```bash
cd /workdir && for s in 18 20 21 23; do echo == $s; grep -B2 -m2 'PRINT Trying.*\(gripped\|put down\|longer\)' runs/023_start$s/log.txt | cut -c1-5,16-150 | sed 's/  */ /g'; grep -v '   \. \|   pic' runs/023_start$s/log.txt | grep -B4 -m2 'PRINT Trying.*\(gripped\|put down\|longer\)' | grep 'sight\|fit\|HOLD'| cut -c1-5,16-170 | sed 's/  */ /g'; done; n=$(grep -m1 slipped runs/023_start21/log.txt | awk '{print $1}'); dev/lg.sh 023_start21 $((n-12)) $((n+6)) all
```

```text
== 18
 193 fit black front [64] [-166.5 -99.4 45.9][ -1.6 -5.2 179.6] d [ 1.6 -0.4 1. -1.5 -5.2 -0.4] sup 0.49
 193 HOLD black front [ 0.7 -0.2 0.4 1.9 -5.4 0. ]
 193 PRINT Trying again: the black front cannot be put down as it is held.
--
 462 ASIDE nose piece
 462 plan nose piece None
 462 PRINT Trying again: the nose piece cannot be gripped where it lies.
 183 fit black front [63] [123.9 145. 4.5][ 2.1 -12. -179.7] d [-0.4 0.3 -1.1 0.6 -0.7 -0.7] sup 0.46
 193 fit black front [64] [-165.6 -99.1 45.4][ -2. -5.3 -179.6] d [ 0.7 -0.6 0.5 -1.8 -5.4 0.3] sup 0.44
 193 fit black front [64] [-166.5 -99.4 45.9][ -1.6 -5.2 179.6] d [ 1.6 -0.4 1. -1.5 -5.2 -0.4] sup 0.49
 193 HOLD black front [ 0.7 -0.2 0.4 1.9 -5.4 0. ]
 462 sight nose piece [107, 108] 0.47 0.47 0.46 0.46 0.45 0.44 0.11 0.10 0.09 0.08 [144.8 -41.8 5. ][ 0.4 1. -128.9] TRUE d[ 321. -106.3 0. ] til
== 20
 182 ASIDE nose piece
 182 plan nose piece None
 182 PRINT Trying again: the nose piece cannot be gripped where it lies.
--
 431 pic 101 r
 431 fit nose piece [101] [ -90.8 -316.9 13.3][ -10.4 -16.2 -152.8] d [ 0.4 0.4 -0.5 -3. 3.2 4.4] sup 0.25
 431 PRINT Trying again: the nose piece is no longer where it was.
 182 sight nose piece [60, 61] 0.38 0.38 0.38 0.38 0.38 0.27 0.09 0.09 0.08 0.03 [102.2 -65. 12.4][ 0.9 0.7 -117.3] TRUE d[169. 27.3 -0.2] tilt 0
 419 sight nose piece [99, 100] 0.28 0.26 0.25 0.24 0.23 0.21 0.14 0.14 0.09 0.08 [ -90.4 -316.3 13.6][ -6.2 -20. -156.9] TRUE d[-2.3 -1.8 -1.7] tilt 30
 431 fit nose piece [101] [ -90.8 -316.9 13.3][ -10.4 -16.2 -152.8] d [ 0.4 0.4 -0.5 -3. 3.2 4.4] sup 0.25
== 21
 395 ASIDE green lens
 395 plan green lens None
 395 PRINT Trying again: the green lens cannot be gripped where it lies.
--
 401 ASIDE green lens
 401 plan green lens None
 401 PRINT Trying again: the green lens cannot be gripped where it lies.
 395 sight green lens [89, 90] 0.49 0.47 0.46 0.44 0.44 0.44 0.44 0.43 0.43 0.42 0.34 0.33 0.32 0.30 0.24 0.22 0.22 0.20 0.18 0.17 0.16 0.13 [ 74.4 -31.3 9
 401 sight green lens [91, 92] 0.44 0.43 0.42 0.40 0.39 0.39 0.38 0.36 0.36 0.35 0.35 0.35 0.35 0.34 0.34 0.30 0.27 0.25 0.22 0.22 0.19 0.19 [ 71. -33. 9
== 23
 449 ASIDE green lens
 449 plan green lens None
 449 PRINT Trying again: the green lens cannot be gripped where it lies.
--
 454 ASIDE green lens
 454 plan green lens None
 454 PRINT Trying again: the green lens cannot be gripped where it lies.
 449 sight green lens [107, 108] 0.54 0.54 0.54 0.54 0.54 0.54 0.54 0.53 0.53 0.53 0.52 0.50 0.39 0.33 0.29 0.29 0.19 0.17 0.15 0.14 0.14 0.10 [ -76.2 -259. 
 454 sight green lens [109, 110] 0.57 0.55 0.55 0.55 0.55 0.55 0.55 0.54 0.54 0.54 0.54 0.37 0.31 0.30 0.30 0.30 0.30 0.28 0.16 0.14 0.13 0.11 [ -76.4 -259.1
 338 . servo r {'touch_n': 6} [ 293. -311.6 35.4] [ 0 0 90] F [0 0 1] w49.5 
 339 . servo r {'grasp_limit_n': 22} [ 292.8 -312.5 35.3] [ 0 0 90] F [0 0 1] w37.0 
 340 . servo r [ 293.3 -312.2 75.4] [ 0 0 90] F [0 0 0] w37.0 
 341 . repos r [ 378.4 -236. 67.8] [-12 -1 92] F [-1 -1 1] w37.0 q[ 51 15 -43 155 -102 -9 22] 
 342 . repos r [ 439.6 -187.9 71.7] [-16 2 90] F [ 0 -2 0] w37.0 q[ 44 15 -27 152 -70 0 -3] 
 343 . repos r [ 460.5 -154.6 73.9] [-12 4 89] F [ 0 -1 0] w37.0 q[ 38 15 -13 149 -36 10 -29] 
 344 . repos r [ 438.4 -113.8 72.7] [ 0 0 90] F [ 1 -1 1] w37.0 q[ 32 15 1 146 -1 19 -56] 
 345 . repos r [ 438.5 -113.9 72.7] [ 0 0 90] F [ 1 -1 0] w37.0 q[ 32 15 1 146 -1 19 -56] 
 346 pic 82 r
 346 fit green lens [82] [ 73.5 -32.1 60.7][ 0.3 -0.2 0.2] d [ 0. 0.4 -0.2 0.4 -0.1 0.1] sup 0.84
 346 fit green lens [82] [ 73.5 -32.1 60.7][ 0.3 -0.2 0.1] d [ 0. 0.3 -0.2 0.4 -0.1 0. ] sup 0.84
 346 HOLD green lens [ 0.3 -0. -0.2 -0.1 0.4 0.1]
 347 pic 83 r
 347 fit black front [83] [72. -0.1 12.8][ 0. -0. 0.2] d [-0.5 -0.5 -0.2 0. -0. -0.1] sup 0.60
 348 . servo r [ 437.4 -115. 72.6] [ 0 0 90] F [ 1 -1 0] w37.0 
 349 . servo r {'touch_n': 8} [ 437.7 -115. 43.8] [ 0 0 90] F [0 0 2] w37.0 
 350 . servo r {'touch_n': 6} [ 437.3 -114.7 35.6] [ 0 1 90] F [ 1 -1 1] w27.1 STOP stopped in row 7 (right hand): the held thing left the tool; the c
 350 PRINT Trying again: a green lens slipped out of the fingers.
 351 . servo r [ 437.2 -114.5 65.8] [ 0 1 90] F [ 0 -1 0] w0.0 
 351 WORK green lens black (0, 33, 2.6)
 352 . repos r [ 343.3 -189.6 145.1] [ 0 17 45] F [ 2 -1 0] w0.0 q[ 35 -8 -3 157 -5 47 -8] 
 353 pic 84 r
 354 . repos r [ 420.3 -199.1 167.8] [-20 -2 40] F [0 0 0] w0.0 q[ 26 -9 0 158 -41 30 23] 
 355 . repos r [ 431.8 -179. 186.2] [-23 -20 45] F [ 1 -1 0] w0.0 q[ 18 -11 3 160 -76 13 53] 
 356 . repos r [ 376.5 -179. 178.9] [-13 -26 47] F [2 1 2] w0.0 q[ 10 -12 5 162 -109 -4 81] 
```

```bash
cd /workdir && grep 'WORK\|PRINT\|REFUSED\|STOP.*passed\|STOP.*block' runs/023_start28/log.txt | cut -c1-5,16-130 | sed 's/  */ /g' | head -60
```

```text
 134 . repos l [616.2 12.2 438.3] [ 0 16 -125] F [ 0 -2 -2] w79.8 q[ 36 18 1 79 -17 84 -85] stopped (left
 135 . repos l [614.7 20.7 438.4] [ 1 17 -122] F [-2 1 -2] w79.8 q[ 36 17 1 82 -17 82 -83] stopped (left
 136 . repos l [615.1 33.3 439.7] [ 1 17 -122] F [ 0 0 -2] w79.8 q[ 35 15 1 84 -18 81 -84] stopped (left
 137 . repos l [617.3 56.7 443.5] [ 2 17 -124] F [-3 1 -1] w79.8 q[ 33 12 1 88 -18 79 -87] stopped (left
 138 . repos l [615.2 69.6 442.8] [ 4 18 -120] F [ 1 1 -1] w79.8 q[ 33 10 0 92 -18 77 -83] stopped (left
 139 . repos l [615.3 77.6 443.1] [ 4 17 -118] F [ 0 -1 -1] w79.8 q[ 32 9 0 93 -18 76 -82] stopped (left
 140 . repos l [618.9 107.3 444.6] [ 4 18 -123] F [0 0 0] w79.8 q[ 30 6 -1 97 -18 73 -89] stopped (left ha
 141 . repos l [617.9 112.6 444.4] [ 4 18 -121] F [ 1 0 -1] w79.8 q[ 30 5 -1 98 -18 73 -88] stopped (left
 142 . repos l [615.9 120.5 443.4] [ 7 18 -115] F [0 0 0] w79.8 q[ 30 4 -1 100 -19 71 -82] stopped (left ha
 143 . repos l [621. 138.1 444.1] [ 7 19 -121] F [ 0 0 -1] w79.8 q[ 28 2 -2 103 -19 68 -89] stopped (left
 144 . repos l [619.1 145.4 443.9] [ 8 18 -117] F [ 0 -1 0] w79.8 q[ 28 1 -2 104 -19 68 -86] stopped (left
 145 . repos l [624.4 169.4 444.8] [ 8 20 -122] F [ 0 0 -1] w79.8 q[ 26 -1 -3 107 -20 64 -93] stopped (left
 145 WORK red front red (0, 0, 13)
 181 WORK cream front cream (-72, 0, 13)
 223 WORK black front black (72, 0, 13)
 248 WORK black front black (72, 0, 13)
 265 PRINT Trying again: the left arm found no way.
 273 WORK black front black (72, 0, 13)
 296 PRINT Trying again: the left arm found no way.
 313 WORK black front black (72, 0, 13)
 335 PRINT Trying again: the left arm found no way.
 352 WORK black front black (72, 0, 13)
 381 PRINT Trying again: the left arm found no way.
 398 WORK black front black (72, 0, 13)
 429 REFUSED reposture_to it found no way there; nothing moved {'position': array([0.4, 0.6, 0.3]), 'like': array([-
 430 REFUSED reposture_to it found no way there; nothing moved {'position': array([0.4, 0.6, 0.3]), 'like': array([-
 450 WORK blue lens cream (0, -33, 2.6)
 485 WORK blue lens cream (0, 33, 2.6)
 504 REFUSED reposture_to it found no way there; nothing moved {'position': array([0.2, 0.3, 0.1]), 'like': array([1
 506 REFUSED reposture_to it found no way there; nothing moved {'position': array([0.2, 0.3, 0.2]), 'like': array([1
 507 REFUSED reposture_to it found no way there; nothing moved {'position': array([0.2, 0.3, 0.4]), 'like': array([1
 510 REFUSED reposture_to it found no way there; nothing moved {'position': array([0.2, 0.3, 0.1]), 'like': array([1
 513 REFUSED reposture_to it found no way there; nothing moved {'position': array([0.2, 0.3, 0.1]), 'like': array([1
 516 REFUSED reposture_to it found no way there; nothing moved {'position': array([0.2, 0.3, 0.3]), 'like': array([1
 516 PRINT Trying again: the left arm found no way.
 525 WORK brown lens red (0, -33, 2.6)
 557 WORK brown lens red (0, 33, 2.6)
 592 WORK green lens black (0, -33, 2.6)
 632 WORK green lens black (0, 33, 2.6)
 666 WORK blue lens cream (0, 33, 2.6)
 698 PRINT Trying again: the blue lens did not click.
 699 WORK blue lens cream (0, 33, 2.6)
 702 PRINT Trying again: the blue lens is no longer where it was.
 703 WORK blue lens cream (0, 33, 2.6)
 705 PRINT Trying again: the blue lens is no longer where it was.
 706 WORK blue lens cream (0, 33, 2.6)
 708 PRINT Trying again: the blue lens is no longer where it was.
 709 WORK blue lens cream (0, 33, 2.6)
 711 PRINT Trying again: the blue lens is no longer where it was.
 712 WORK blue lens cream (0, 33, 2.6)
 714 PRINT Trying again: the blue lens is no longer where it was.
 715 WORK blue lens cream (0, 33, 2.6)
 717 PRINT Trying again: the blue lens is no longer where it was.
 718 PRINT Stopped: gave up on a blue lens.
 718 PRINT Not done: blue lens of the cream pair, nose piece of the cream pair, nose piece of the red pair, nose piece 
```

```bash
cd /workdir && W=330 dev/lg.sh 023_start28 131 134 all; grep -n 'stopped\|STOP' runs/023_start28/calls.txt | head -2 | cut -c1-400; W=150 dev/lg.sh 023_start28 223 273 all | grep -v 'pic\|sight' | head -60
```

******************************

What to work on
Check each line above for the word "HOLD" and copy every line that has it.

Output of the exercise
cd /workdir && for s in 18 20 21 23; do echo == $s; grep -B2 -m2 'PRINT Trying.*\(gripped\|put down\|longer\)' runs/023_start$s/log.txt | cut -c1-5,16-150 | sed 's/  */ /g'; grep -v '   \. \|   pic' runs/023_start$s/log.txt | grep -B4 -m2 'PRINT Trying.*\(gripped\|put down\|longer\)' | grep 'sight\|fit\|HOLD'| cut -c1-5,16-170 | sed 's/  */ /g'; done; n=$(grep -m1 slipped runs/023_start21/log.txt | awk '{print $1}'); dev/lg.sh 023_start21 $((n-12)) $((n+6)) all
 193 HOLD black front [ 0.7 -0.2 0.4 1.9 -5.4 0. ]
 193 HOLD black front [ 0.7 -0.2 0.4 1.9 -5.4 0. ]
 346 HOLD green lens [ 0.3 -0. -0.2 -0.1 0.4 0.1]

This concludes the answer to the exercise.